EXCLUSIVE: GLASSWORM'S FORCEMEMO ATTACK HIJACKS GITHUB, POISONS PYTHON'S HEART
A brazen new cybersecurity assault is injecting malware directly into the lifeblood of the Python ecosystem. Dubbed ForceMemo, this campaign is an aggressive offshoot of the notorious GlassWorm threat actor, now executing a massive software supply chain attack by hijacking developer accounts and force-pushing poisoned code into hundreds of legitimate repositories. This isn't a simple data breach; it's a surgical takeover designed to infect anyone who installs or runs code from compromised projects.
The attack leverages stolen GitHub tokens to gain write access. Once inside, the attackers perform a sinister rebase, grafting malicious, obfuscated code onto legitimate commits for Django apps, ML code, and critical PyPI packages. They then force-push this tainted history, leaving commit messages and authors untouched—a perfect stealth exploit. Any developer running 'pip install' or cloning these repos unknowingly triggers the ransomware-ready payload.

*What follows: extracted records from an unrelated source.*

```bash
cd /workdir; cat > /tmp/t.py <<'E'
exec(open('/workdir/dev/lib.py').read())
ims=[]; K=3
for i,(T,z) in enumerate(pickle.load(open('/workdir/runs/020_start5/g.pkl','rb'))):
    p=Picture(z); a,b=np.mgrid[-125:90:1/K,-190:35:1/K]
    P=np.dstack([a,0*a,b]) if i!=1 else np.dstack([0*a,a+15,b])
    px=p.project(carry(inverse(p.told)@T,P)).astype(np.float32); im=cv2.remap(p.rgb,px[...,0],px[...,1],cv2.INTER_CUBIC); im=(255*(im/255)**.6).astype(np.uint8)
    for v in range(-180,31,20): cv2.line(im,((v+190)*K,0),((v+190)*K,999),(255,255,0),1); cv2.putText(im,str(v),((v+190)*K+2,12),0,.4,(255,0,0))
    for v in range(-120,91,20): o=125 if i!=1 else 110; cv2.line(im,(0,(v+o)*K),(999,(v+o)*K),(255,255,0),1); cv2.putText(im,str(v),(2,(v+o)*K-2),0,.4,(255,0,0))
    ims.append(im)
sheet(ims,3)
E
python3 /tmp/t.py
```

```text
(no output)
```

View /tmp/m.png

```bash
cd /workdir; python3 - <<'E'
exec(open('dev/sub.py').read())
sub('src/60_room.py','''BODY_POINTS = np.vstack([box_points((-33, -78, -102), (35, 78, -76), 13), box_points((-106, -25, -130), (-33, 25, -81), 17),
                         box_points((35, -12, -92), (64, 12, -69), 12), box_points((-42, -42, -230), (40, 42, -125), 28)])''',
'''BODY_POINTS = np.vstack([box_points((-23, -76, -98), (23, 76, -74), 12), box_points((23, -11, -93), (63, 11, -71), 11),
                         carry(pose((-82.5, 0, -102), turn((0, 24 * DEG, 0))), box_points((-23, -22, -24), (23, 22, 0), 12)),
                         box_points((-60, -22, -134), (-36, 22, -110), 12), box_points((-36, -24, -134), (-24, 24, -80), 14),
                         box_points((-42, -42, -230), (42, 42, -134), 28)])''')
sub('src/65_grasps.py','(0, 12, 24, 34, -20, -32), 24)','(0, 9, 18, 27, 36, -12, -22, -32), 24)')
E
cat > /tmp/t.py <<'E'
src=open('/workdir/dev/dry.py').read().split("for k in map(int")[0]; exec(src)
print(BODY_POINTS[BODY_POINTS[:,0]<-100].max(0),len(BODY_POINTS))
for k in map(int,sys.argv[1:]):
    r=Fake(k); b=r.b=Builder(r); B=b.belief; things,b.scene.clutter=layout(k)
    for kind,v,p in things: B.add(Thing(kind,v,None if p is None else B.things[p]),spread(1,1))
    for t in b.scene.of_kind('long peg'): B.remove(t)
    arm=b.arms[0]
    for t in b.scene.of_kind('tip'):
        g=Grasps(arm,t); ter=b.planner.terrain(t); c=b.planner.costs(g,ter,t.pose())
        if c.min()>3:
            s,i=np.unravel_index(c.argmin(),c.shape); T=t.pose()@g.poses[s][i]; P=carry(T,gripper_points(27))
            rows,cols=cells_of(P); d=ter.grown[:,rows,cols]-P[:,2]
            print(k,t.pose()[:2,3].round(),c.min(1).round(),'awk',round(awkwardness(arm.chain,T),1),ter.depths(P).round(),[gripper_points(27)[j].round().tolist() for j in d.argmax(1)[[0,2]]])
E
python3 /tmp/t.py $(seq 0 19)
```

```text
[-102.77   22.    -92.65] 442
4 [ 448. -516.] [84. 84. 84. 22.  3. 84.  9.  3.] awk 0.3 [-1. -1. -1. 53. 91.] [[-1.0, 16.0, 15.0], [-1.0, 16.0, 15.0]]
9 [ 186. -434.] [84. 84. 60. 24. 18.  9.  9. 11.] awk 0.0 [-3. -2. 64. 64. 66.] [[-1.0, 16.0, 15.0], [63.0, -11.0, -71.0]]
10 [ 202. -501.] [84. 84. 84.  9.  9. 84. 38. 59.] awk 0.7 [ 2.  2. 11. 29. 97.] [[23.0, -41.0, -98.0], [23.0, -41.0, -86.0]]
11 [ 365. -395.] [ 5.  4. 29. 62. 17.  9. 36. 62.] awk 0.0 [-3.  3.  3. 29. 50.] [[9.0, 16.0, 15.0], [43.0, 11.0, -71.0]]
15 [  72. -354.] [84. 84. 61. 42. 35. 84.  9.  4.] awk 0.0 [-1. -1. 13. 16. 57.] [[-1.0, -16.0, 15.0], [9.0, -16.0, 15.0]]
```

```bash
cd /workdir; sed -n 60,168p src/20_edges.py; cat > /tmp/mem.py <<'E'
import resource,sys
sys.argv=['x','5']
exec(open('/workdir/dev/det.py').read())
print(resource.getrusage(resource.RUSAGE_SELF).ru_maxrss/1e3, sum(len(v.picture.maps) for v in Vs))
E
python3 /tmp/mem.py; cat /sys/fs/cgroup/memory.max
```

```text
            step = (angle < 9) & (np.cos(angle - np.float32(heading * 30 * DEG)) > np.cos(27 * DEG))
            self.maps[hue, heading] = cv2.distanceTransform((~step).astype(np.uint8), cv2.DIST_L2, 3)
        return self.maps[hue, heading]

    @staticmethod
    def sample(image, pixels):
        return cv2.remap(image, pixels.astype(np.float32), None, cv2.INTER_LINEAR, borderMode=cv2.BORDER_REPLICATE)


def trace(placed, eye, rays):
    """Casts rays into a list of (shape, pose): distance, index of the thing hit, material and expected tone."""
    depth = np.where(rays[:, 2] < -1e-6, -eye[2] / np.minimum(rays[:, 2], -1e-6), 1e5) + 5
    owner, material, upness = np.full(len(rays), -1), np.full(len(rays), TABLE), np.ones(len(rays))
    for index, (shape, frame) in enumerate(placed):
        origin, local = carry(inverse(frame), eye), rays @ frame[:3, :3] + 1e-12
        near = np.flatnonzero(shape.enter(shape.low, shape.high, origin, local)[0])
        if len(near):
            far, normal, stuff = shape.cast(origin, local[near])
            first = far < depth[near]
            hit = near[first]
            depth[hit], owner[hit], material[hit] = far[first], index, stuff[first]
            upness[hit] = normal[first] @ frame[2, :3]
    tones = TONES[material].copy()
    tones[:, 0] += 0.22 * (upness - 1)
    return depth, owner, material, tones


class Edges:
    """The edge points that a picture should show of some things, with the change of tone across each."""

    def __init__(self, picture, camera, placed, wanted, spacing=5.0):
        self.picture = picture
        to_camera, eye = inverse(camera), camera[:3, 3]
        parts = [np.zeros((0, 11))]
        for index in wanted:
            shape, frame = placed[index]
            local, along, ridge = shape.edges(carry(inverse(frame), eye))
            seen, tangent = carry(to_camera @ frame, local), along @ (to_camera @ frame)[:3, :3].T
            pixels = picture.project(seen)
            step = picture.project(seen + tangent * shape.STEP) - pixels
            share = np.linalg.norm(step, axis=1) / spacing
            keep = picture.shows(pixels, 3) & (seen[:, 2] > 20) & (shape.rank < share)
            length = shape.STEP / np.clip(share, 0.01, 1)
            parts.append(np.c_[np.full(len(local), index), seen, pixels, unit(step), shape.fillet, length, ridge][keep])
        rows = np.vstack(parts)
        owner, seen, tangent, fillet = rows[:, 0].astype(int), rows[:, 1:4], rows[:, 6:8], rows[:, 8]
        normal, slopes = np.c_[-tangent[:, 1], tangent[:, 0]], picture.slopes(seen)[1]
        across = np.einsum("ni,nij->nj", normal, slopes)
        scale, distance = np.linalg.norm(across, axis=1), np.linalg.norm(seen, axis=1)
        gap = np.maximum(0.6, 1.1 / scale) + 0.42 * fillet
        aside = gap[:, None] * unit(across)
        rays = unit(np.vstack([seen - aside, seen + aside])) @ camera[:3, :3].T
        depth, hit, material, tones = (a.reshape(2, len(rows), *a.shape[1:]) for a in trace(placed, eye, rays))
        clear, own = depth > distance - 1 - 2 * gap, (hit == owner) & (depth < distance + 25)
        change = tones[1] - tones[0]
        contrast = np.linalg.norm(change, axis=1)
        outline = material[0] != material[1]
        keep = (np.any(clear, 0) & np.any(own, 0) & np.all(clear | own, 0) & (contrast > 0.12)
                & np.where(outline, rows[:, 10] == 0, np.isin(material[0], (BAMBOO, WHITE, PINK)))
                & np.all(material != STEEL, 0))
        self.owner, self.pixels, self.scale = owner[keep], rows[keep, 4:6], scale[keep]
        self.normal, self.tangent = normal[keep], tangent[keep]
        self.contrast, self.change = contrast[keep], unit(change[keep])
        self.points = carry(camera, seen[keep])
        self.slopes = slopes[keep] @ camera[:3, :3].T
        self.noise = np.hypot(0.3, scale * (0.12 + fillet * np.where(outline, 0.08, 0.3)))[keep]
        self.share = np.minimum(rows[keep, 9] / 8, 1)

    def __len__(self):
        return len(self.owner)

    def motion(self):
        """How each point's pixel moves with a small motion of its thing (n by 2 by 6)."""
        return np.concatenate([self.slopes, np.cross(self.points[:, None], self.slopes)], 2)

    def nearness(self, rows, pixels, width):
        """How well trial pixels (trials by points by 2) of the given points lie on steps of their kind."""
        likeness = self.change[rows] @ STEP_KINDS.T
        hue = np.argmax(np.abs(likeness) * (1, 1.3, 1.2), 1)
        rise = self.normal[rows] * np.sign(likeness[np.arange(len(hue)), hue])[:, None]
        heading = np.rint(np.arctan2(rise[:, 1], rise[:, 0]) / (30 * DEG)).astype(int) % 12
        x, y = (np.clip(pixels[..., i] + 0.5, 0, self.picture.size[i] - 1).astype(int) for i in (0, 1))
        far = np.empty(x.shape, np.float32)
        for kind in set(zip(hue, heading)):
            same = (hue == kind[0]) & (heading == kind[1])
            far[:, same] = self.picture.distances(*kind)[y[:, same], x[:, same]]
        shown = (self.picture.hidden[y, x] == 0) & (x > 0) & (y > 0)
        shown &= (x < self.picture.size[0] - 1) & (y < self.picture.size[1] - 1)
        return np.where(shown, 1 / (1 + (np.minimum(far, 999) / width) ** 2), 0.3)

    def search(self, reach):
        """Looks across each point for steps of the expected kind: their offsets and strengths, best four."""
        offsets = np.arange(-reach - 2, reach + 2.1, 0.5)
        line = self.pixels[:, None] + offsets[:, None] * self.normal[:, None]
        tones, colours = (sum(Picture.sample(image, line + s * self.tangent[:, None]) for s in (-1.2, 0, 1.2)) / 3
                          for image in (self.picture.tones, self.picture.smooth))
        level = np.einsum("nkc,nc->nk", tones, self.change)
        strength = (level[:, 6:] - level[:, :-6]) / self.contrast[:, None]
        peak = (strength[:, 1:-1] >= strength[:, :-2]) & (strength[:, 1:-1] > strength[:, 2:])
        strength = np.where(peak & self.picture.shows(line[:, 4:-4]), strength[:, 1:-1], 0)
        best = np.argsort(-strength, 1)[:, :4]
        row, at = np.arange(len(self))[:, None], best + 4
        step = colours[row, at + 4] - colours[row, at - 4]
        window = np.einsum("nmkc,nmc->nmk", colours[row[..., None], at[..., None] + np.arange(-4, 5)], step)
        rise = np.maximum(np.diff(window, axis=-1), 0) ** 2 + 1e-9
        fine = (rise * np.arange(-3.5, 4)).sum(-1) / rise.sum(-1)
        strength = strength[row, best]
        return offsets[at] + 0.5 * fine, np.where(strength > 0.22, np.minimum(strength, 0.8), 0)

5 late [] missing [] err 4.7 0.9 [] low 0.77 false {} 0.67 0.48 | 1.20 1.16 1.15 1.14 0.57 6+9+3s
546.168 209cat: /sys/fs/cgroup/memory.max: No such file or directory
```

"This is a catastrophic escalation in software supply chain warfare," warns a senior analyst at a leading security firm. "The attacker isn't just exploiting a single vulnerability; they're compromising the very source of trust—the repository itself. The use of invisible Unicode characters and transitive dependency models shows a frightening level of sophistication aimed at maximum survivability."
For every developer and company relying on open-source Python, this is a five-alarm fire. Your build pipelines and deployment scripts are now potential attack vectors. This campaign proves that blockchain security concepts like immutable ledgers are desperately needed for code provenance, as traditional git history can be maliciously rewritten. The threat actor's infrastructure, traced to a Solana wallet active since late 2025, shows long-term, funded planning.
We predict this force-push methodology will be copied by every major criminal and state-sponsored group within months, making zero-day discoveries in popular repos the new crown jewels for hackers. The age of trusting a git clone is over.
When the repository itself is the ransomware, where do you run?